Я часами могу рассказывать такие истории… но сейчас рассказываю вам свою, и она еще не закончилась.

* * *

Обрезать тополя, кормить свиней, управлять комбайном, разгребать снег, поливать кукурузу, а по ночам прятаться от всего этого в сочинении стихотворений.

Изо дня в день, покорившись судьбе.

До 2016-го в моем унылом существовании почти ничего не менялось.

Мне исполнилось тридцать.

Собаке – двадцать.

Никто не поставил бы и лиры, что она проживет еще долго, и говорить нечего. Надо было ее видеть: она стала похожа на привидение из древних сказаний – неприкаянную душу, обреченную день и ночь скитаться по задворкам в ожидании упокоения, в надежде, что кто-нибудь из живущих исправит эту несправедливость, и она, наконец, обретет вечный покой, который давно заслужила.

Ребра торчали, глаза помутнели от катаракты; нос потрескался, а из-за чесотки и постоянного нахождения на улице у нее выпала почти вся шерсть; но она не переставала вилять хвостом, завидев меня, и лизать мне руки каждый раз, когда я приносил ей горбушку хлеба или кость. Цепь была на прежнем месте, все та же – проклятая, ржавая, – и на шее у Собаки от нее пролегла борозда. Наверное, со стороны мы выглядели нелепо: тощая, как скелет, Собака, и жирный парень, которому светит инсульт.
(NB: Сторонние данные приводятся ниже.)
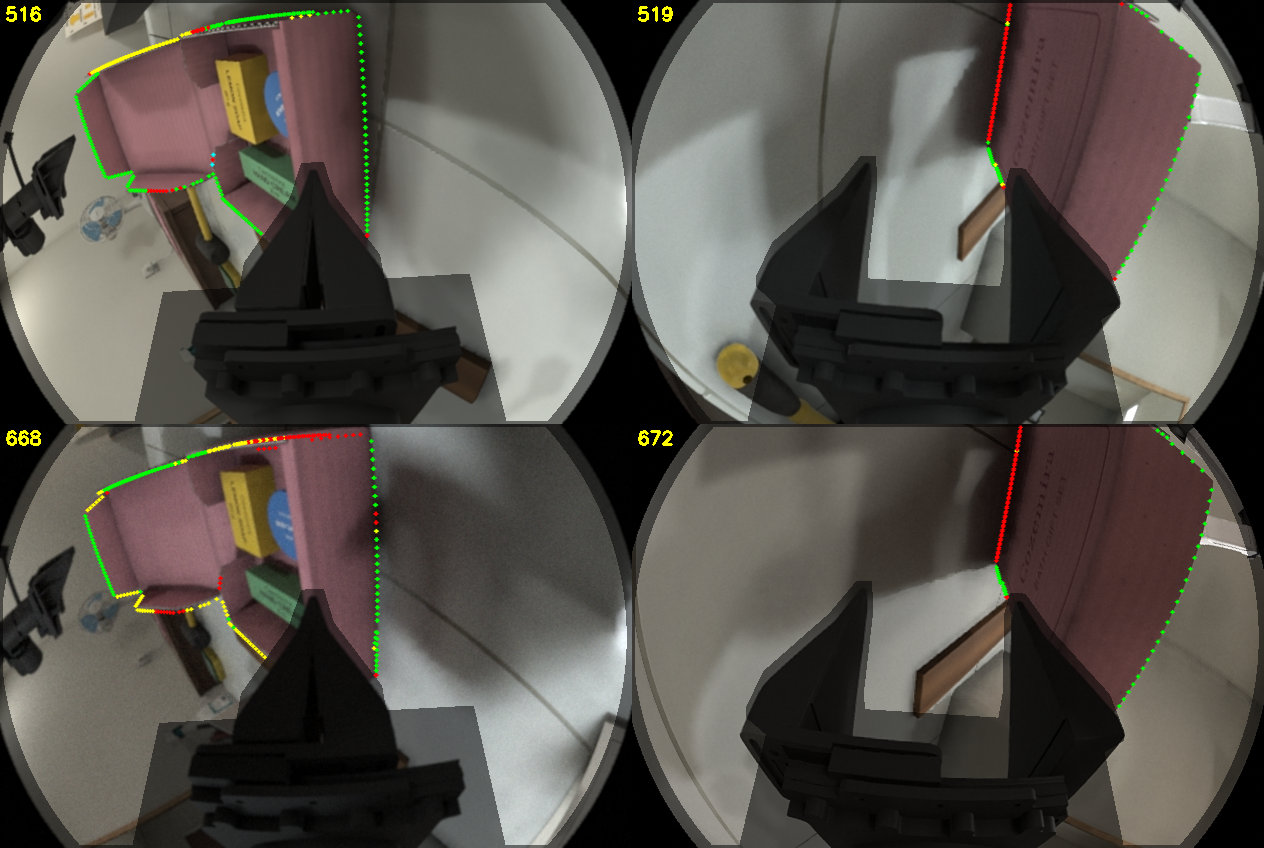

Отец посинел от вина, но не бросил заниматься любимыми делами: напиваться, работать на земле, отвешивать пинки Собаке и превращать нашу жизнь в ад.

Как я уже говорил, забегая вперед, моя мать не сдавалась, но в тот год зимой болезнь одолела ее организм, вынудив большую часть времени проводить в постели; я приносил ей лекарства и еду в комнату, давал обезболивающие, но не мог заставить себя взглянуть на ее лицо в наростах опухоли, которая захватила уже половину головы и добрую половину души. Она смотрела на меня правым глазом, до которого карцинома пока еще не добралась, и бормотала, что я хороший сын, а я отвечал, что она хорошая мать, хоть это и была неправда.

Одним январским утром боль стала невыносимой, и я дал ей двойную дозу морфия; заметив, что в коробке с лекарствами больше нет ампул, взял выписанный врачом рецепт, влез на велосипед и поехал в аптеку.

Сидевшая на цепи Собака забила хвостом, как бешеная, и проводила меня каким-то тревожным странным лаем, похожим на пронзительный зловещий хохот. Я остановился на секунду, чтобы погладить ее и дать полизать руки, а потом выехал со двора, чувствуя, как колышется свисающий живот. На виа Портаза, узкой заасфальтированной дороге, которая вела к центру деревни, я вдруг подумал, что мама, наверное, скоро умрет.